O governo tem cerca de 60 cargos para serem redistribuídos aos integrantes da base, mas quer avaliar caso a caso para não perder votos importantes na tramitação da reforma da Previdência. Mesmo pressionado pelo “Centrão”, sobretudo o PP, ávido por mais cargos na máquina pública federal, a ordem no Planalto é preservar, sobretudo, os espaços do PSDB e do DEM. “Não estamos falando em traidor. O próprio presidente Temer está orientando o ministro (Antonio) Imbassahy (Secretaria de Governo), responsável pelo setor,  a definir as coisas com justiça. Precisamos contar com a nossa base para as reformas que vêm pela frente”, afirmou o chefe da Casa Civil, Eliseu Padilha.
 
 
A conta está sendo feita com lupa pelo governo. Todos sabem que o “Centrão” foi bastante fiel ao Planalto durante a votação da denúncia contra Temer por corrupção passiva. Por outro lado, existe a certeza de que o PSDB e o DEM têm uma maior vocação para aprovar as reformas que virão, especialmente a da Previdência. “Os tucanos têm o DNA das reformas. Se eles não aprovarem essa matéria, não terão nada para apresentar ao eleitorado”, reforçou um interlocutor do governo.
  
Por isso, a ordem expressa dada a Imbassahy pelo presidente é olhar o histórico do deputado: como votou em matérias anteriores fundamentais, em especial a reforma trabalhista, a PEC do Teto dos Gastos e a denúncia contra Temer. “Não será uma votação apenas que vai definir o grau de fidelidade. Especialmente sabendo que teremos duas reformas duras para aprovar daqui para frente”, reforçou um político com livre trânsito no gabinete presidencial.

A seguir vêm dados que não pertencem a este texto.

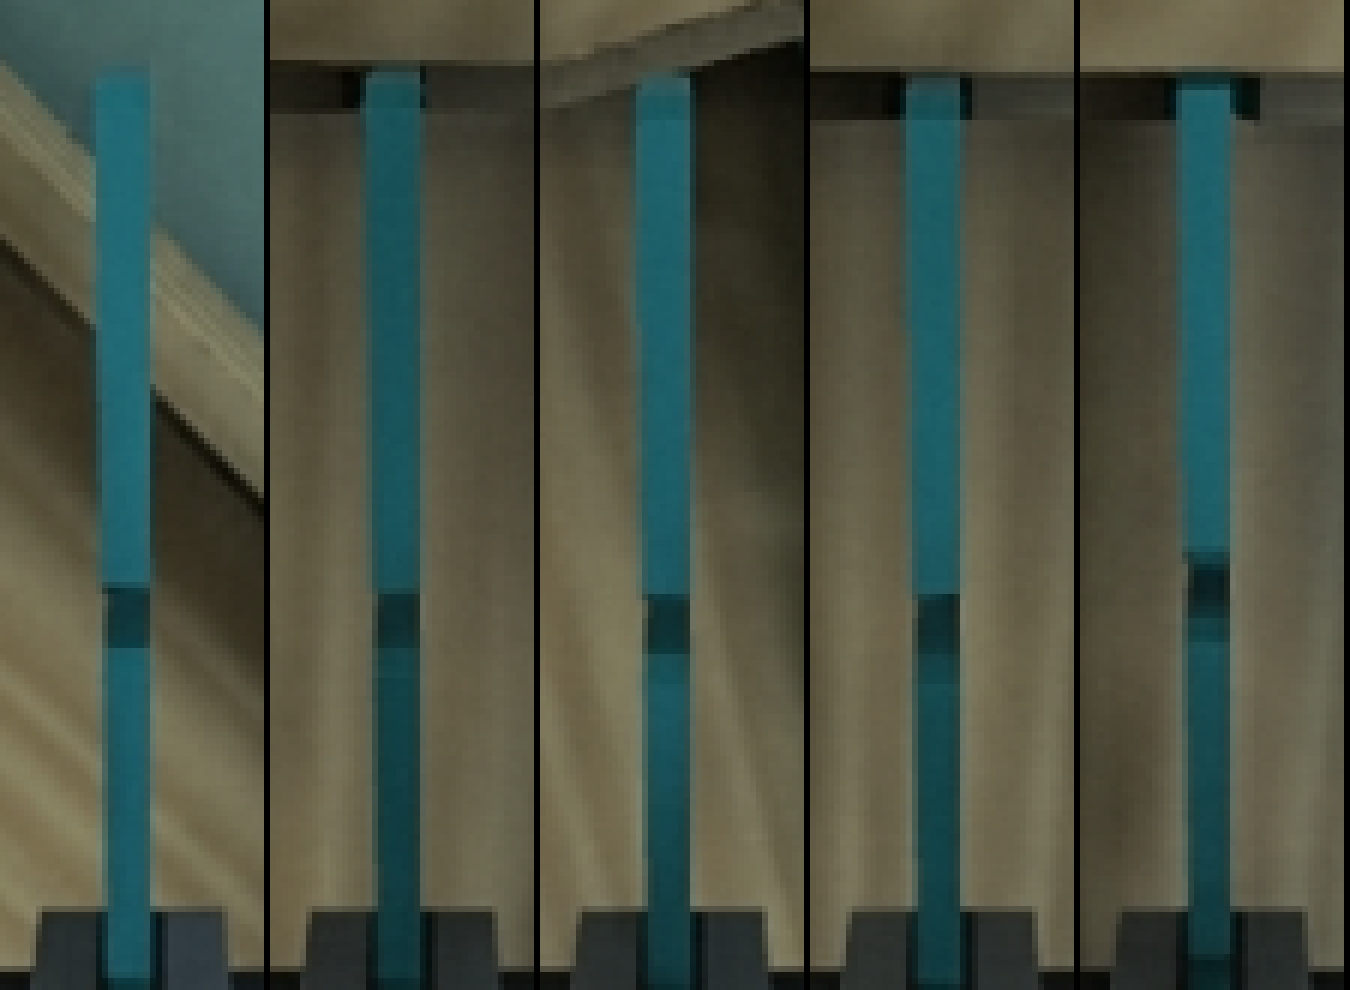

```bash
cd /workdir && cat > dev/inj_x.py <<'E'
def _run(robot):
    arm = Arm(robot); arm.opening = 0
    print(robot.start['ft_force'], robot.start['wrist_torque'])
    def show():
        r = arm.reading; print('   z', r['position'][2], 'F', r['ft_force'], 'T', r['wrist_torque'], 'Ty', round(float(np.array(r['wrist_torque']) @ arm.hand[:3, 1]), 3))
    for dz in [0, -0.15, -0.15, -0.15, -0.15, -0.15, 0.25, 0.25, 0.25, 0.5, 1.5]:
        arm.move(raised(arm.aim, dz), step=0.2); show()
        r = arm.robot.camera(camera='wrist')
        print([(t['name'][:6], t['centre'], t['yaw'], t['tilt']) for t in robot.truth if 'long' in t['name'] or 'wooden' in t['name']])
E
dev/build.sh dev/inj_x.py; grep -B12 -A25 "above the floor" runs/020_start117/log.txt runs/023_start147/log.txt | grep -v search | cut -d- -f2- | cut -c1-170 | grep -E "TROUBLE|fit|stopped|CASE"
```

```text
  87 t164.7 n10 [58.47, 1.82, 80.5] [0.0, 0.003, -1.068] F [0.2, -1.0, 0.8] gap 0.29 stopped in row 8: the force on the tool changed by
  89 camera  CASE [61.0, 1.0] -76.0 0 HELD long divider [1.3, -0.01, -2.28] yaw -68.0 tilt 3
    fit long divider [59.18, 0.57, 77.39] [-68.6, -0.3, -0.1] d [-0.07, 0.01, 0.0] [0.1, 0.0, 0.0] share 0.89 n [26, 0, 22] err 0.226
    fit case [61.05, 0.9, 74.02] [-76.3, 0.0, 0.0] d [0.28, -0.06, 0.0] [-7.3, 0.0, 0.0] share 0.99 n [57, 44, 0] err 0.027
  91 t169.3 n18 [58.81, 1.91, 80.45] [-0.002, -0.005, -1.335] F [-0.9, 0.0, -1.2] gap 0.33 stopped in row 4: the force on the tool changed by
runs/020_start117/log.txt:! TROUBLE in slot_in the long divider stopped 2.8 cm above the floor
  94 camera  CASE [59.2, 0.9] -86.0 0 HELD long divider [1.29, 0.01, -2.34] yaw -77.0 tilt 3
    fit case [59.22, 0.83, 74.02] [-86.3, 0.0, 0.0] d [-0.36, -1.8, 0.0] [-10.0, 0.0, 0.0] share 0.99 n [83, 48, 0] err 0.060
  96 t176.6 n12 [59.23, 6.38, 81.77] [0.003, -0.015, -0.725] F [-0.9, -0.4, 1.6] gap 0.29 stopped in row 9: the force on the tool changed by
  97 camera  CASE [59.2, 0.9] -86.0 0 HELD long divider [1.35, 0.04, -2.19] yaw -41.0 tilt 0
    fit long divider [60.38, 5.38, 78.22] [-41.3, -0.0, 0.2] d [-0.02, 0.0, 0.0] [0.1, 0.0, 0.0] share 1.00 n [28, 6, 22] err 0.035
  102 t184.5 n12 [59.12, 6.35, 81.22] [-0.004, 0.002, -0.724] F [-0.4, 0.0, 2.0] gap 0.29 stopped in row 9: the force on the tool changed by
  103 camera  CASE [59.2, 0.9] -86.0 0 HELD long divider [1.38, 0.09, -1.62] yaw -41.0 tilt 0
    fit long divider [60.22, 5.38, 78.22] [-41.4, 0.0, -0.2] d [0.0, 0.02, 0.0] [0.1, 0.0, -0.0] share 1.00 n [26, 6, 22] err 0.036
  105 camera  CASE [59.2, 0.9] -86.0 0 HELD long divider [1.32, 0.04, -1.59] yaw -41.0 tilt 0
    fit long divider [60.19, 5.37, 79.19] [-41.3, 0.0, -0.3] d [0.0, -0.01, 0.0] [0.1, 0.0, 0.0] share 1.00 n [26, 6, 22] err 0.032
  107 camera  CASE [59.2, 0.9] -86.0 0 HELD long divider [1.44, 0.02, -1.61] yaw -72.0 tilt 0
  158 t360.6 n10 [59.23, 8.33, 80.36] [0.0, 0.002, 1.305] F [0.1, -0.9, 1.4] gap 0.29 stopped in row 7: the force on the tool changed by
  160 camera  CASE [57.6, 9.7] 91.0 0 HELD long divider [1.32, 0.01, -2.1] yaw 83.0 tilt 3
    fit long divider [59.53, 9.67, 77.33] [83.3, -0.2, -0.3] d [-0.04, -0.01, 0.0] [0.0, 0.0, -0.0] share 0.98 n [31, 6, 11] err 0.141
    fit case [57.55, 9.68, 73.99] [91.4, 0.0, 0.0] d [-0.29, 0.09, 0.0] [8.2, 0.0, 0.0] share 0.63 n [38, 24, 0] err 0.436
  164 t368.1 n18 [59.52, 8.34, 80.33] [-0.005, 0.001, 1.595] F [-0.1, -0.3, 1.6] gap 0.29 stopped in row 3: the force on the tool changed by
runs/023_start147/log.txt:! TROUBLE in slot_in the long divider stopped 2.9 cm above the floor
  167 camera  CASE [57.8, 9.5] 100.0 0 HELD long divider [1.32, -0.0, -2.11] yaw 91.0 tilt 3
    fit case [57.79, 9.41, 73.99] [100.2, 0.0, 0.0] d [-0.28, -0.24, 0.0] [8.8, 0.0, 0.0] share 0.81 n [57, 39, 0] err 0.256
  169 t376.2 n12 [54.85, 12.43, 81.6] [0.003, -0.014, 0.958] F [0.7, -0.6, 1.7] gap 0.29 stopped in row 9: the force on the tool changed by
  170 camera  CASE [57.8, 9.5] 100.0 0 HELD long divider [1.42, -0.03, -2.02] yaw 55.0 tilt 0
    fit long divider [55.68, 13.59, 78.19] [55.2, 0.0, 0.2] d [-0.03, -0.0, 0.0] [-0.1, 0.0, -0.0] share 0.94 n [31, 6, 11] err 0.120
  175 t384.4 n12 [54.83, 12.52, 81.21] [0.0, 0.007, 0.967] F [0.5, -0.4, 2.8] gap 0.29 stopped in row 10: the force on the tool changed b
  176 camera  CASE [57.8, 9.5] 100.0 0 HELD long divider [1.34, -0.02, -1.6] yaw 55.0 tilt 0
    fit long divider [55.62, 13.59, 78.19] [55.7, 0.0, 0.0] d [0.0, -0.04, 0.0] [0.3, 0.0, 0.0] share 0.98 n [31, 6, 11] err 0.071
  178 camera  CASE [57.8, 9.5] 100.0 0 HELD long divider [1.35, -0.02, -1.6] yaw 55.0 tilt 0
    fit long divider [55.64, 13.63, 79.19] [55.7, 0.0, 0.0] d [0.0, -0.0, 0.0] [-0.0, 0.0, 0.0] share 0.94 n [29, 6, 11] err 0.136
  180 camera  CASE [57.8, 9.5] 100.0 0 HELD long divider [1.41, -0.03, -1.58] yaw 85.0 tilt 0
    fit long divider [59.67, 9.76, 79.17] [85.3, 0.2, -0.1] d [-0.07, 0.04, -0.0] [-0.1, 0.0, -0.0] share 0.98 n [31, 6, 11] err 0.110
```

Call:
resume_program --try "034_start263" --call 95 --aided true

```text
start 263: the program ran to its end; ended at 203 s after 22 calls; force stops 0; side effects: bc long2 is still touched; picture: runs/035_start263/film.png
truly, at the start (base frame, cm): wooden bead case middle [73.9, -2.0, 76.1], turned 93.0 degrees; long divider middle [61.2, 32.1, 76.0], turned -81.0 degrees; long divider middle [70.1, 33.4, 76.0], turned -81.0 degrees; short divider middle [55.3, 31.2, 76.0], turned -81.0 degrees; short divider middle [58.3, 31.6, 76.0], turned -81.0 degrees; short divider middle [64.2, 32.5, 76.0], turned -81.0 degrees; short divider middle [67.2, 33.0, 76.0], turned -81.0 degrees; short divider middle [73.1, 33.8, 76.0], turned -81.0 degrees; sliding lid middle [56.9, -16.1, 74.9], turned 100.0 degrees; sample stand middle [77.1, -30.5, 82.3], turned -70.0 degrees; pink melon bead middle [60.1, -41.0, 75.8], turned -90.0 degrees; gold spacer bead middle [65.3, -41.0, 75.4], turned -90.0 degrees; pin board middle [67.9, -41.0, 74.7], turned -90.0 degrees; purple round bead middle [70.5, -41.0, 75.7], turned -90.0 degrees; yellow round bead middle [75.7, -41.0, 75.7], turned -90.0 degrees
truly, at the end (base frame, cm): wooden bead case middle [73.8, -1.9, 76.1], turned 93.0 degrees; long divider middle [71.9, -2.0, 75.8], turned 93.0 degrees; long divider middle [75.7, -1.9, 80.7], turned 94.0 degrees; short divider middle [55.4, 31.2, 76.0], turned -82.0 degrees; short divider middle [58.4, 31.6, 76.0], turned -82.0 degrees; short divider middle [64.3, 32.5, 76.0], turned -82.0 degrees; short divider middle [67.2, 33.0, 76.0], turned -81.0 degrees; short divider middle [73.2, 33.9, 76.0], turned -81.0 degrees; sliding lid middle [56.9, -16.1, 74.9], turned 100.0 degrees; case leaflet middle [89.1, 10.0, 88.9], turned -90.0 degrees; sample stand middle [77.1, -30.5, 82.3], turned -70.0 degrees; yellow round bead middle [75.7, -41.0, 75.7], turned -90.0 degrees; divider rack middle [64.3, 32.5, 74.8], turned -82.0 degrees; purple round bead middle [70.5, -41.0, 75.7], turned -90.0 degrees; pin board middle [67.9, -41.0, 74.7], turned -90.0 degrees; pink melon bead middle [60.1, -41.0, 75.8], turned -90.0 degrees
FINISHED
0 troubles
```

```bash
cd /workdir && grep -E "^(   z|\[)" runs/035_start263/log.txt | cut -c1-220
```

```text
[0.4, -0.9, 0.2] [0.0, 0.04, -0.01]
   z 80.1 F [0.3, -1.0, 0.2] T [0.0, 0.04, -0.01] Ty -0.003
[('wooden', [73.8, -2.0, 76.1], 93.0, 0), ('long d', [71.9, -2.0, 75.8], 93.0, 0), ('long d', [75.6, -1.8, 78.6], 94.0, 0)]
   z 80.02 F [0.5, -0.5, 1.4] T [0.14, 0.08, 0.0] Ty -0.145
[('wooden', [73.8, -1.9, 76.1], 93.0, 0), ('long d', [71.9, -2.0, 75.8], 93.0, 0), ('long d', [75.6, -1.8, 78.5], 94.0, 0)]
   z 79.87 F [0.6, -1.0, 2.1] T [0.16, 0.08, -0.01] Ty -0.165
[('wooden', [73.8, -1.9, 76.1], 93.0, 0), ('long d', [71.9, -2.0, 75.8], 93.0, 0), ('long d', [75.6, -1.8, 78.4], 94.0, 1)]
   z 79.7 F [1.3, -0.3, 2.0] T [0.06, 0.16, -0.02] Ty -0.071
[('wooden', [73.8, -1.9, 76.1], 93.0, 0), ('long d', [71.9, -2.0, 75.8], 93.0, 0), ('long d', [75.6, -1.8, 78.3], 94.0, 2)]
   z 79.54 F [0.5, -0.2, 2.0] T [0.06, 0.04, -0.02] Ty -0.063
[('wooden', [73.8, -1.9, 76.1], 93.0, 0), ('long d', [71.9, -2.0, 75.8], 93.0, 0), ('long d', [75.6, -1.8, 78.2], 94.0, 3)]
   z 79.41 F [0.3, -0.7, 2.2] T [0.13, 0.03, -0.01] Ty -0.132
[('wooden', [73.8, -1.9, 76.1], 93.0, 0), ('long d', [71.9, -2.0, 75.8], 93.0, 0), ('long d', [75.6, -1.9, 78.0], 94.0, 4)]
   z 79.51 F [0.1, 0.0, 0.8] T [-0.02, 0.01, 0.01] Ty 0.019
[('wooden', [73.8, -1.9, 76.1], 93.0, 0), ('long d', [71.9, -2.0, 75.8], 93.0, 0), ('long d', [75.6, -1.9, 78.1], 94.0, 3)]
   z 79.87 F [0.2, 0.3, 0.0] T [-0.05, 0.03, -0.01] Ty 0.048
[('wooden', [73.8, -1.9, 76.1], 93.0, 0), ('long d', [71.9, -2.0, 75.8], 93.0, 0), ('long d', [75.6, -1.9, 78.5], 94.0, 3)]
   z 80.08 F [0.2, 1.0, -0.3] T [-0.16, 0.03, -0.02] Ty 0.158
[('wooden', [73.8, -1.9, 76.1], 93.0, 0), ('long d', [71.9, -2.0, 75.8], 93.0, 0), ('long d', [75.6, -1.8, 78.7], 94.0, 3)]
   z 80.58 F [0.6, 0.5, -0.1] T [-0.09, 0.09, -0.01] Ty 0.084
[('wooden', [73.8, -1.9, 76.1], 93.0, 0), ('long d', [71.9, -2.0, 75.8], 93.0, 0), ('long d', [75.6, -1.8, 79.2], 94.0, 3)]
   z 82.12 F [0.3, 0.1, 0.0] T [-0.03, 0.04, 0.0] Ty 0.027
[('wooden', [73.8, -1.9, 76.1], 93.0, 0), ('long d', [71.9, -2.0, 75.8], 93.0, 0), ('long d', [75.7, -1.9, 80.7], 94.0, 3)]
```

Por esta regra, também, já foi avisado a Imbassahy que não haverá mudanças nos cargos do presidente do Senado, Eunício Oliveira (PMDB-CE),  no Banco do Nordeste. O ministro tucano queria trocar o diretor de Controle e Risco, Nicola Miccione, apadrinhado por Eunício, por Delano Macedo Vasconcelos, apoiado pelo deputado Raimundo Gomes (PSDB-CE), que se ausentou do plenário na votação da denúncia contra Temer, ajudando o governo e contrariando a orientação do presidente nacional da legenda, senador Tasso Jereissati (CE).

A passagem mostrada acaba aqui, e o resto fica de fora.